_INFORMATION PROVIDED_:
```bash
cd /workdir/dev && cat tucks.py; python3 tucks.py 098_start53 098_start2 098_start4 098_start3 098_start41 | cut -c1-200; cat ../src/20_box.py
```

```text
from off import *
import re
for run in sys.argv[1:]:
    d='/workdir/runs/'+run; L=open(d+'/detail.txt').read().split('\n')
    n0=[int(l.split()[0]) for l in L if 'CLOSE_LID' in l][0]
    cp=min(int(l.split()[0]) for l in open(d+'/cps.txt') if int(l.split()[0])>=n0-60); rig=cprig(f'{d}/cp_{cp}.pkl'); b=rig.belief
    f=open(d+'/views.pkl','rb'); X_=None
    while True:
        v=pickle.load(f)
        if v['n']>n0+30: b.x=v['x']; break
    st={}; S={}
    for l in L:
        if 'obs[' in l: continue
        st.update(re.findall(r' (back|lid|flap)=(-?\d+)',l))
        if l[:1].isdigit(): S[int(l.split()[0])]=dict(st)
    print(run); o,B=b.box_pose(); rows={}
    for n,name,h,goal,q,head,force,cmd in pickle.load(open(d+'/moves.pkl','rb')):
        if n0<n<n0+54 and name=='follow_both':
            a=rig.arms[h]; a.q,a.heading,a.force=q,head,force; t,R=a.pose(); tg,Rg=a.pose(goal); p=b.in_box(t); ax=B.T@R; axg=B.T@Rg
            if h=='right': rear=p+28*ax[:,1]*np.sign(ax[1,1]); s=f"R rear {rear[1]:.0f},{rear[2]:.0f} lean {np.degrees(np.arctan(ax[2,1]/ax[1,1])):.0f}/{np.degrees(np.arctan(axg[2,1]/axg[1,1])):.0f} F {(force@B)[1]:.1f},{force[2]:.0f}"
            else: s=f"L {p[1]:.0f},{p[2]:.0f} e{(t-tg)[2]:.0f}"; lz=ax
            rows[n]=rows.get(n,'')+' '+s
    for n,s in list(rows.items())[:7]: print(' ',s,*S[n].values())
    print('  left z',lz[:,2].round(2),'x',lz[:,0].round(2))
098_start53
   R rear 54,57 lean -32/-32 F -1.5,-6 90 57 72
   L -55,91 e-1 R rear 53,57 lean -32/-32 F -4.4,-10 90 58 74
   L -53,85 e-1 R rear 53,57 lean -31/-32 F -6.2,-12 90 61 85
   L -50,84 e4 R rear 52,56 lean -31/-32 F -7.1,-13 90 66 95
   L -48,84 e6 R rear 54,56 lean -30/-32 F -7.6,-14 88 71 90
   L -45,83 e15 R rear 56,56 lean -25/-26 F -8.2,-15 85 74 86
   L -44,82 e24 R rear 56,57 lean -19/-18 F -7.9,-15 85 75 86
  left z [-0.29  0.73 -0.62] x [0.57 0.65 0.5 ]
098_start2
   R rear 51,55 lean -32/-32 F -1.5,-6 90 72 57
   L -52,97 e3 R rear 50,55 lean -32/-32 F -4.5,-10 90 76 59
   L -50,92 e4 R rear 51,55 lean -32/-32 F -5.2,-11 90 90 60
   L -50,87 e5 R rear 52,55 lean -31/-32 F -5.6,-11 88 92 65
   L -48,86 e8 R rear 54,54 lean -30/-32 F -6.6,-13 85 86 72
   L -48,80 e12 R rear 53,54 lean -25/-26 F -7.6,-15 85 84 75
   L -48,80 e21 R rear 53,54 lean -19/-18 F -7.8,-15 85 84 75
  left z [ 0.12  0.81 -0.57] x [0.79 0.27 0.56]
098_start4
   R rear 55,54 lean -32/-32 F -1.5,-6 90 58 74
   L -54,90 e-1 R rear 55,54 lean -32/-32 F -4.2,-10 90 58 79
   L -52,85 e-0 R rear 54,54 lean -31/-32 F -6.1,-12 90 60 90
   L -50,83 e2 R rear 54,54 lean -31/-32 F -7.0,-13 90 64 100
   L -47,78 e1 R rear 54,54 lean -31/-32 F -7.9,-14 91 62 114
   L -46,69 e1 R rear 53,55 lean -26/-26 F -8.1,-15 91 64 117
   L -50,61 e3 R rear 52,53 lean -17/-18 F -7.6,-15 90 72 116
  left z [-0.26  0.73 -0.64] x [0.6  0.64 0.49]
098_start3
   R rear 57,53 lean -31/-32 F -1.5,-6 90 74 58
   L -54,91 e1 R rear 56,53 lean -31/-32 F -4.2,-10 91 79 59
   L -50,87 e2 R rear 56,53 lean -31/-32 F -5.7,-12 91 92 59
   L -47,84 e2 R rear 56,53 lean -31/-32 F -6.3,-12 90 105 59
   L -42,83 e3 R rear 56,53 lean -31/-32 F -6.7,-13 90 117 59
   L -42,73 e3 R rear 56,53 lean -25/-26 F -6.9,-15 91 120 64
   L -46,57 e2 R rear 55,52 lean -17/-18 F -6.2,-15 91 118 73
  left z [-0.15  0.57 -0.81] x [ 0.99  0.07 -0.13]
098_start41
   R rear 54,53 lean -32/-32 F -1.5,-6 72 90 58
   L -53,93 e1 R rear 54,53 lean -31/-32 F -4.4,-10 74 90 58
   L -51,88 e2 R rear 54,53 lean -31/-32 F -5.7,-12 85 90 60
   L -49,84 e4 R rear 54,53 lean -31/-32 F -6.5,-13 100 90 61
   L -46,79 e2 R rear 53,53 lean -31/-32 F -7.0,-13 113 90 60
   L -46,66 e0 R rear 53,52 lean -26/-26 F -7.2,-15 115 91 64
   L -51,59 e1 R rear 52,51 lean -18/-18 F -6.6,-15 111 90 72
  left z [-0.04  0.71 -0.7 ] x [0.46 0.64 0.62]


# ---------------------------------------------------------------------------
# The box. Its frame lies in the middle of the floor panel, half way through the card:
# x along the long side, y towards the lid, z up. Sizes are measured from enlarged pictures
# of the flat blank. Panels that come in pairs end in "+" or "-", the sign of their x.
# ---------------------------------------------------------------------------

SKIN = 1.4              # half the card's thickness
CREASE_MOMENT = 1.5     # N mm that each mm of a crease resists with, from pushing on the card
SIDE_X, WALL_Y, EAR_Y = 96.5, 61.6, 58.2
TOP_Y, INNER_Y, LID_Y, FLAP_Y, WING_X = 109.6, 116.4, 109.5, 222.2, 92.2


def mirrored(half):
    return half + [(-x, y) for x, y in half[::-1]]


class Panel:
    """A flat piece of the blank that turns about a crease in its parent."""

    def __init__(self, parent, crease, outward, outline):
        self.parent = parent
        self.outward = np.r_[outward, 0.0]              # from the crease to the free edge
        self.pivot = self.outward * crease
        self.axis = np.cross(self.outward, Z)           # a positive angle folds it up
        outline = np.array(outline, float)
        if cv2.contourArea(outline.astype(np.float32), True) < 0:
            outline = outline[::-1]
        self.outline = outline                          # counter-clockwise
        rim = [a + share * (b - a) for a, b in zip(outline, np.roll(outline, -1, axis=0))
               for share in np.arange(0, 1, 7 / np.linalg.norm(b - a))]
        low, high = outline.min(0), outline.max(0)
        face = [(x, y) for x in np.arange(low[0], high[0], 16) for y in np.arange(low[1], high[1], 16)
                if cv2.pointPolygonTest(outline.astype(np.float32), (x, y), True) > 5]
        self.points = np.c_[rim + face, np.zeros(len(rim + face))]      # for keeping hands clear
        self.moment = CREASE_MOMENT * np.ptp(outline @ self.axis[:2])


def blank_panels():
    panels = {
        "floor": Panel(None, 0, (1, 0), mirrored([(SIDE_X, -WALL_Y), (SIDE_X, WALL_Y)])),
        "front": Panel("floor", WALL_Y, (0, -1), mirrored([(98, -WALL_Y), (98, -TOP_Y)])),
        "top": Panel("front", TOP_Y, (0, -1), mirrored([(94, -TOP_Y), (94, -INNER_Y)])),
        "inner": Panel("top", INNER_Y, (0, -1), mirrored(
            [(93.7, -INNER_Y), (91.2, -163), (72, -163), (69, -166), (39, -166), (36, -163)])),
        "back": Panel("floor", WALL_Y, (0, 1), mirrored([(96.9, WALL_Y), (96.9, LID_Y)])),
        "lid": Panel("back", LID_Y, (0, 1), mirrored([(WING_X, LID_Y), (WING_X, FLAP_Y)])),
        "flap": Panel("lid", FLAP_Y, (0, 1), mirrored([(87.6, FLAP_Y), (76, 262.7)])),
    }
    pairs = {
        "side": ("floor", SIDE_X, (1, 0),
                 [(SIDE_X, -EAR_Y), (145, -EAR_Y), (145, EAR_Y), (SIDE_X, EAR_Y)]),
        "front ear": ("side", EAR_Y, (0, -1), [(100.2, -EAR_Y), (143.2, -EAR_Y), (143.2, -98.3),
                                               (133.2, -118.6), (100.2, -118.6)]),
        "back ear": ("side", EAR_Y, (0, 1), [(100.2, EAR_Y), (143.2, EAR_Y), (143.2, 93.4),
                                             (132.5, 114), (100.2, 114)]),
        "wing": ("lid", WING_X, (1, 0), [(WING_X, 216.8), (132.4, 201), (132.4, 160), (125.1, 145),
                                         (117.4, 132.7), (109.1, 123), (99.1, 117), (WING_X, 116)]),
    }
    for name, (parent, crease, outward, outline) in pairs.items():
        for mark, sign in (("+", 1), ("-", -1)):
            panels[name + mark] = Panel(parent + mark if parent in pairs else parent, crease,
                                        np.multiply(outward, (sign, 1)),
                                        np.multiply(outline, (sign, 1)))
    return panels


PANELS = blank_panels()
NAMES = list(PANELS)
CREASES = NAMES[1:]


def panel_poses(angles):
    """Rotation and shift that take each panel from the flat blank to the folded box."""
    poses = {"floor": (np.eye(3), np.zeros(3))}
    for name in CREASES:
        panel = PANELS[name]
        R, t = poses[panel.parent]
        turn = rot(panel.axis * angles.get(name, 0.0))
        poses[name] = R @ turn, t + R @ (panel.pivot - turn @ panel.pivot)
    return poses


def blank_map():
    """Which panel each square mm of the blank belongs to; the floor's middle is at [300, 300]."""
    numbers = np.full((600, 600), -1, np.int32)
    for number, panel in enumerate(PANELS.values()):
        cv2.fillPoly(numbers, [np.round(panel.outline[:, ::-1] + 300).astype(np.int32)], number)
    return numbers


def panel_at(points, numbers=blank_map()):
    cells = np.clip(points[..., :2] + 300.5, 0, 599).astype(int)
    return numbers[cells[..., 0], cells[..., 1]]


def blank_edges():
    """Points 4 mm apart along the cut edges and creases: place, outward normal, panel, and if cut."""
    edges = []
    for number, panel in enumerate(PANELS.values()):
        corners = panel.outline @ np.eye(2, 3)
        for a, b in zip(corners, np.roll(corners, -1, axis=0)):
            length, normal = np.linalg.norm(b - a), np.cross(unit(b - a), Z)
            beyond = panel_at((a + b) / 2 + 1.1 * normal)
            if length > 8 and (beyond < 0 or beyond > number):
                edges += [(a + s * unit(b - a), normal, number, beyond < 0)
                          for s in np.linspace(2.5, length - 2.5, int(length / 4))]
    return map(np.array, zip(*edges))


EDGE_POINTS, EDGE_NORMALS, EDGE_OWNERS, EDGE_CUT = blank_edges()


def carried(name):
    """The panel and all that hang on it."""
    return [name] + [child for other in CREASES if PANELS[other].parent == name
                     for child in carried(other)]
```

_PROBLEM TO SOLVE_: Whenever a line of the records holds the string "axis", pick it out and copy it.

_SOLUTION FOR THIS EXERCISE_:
        self.axis = np.cross(self.outward, Z)           # a positive angle folds it up
        rim = [a + share * (b - a) for a, b in zip(outline, np.roll(outline, -1, axis=0))
        self.moment = CREASE_MOMENT * np.ptp(outline @ self.axis[:2])
        turn = rot(panel.axis * angles.get(name, 0.0))
        for a, b in zip(corners, np.roll(corners, -1, axis=0)):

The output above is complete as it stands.